Сжимая в правой руке атам, серый маг пробирался обратно, бесшумно молясь о помощи и поддержке, проклиная свой внезапный душевный недуг, уже который по счёту со времени начала его путешествия. Надо было всё бросать и скорее возвращаться домой, искать помощи у какого-нибудь опытного мага Разума, ни то годам к тридцати Тобиус мог превратиться в буйного безумца. А он не намеревался становиться таковым до двухсот пятидесяти лет.
В своих ночных скитаниях человек выбрался к громадному каштану с бесформенным перекрученным стволом. Подле этого старика, не гиганта, но всё равно очень большого дерева, ручеёк породил небольшой пруд, почти что лужу. Подумав мгновение, Тобиус решил не пытать судьбу и обмыл лицо в сгущённой из воздуха воде, чем немного освежился. Стоянка была уже сравнительно близко, оставался последний рывок, а затем нужно было незаметно вернуться на своё место. Лишь Господь-Кузнец знал, как рив опять смог незаметно пройти во сне мимо стольких глаз… хотя многие из них наверняка были сомкнуты.

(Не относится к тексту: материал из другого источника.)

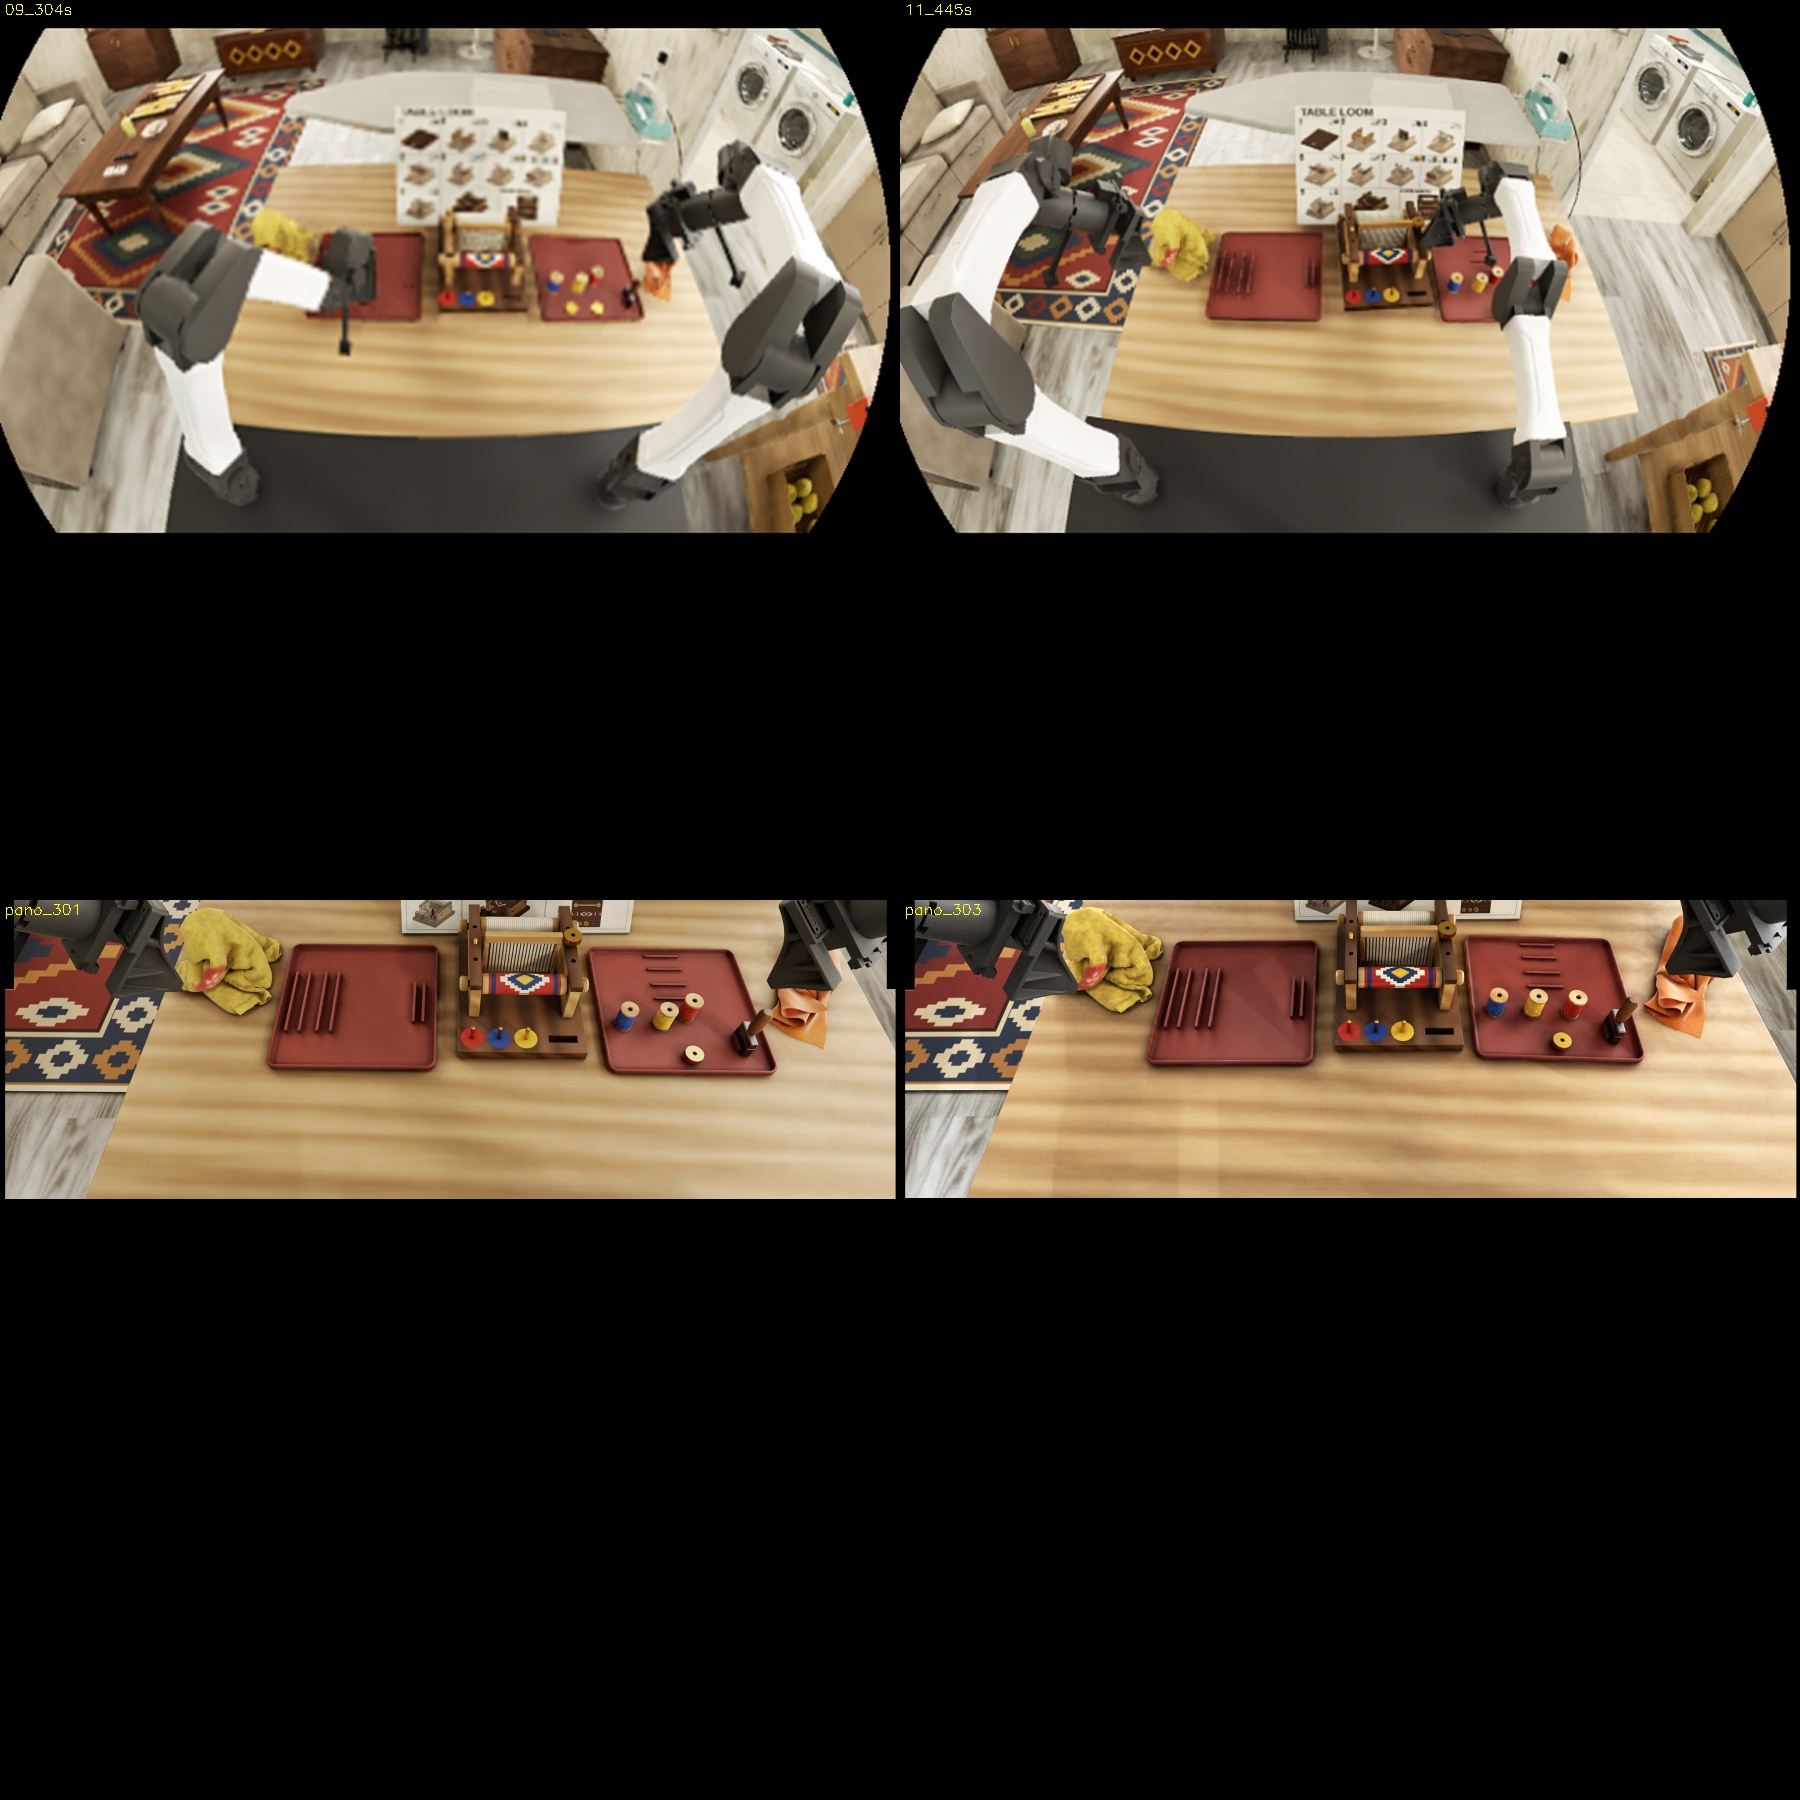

Однако судьба не собиралась просто так отпускать серого волшебника. Он ощутил присутствие, а следом — запах тухлой крови; омерзительно сильный привкус железа разлился во рту, призывая желудок вывернуться наизнанку. Эти признаки Тобиус помнил слишком хорошо, чтобы усомниться хоть на миг. Он успел отойти от дерева на полдесятка шагов всего лишь, когда резко обернулся, выставляя перед собой руку с серебряным кольцом.
Их было трое, три существа выбрались из-за каштана и расположились на его толстых корнях, словно чего-то ожидая; три одинаковых фигуры, блестевшие кровью на голых мышцах: человеческие торсы, оленьи ноги, руки со страшными когтями — медвежьими и львиными, а головы… головами служили черепа разных животных. Тобиус узнал рогатый олений череп, кабаний череп с длинными клыками, а также череп медведя со всеми зубами на страшных челюстях. Все три головы крепились к телам мышцами снизу как родные, но белели голой костью в верхних частях, все три смотрели пустыми глазницами… из которых что-то торчало. Подавляя отвращение, человек заставлял себя сосредотачивать внимание на блестевших красных «червях», что извивались на месте глаз.
— Не в этот раз, — предупредит он с угрозой.
Существа стремительно и изящно пришли в движение, но тут же Астрал всколыхнулся от пробудившихся заклинаний. «Кабан» получил леденящую волну из кольца, превратившую всё его тело в статую; грудь «медведя» пронзило Огненное Копьё, подарившее ночному лесу целое мгновение яркого света; «олень» же… та скорость и ловкость, с которой этот уродец обратился в бегство, была свойственна истинным оленям, существам кротким и стремительным, недосягаемым для хищника, выдавшего себя раньше времени. Чудовище мгновенно растворилось в лесу, оставив сородичей позади.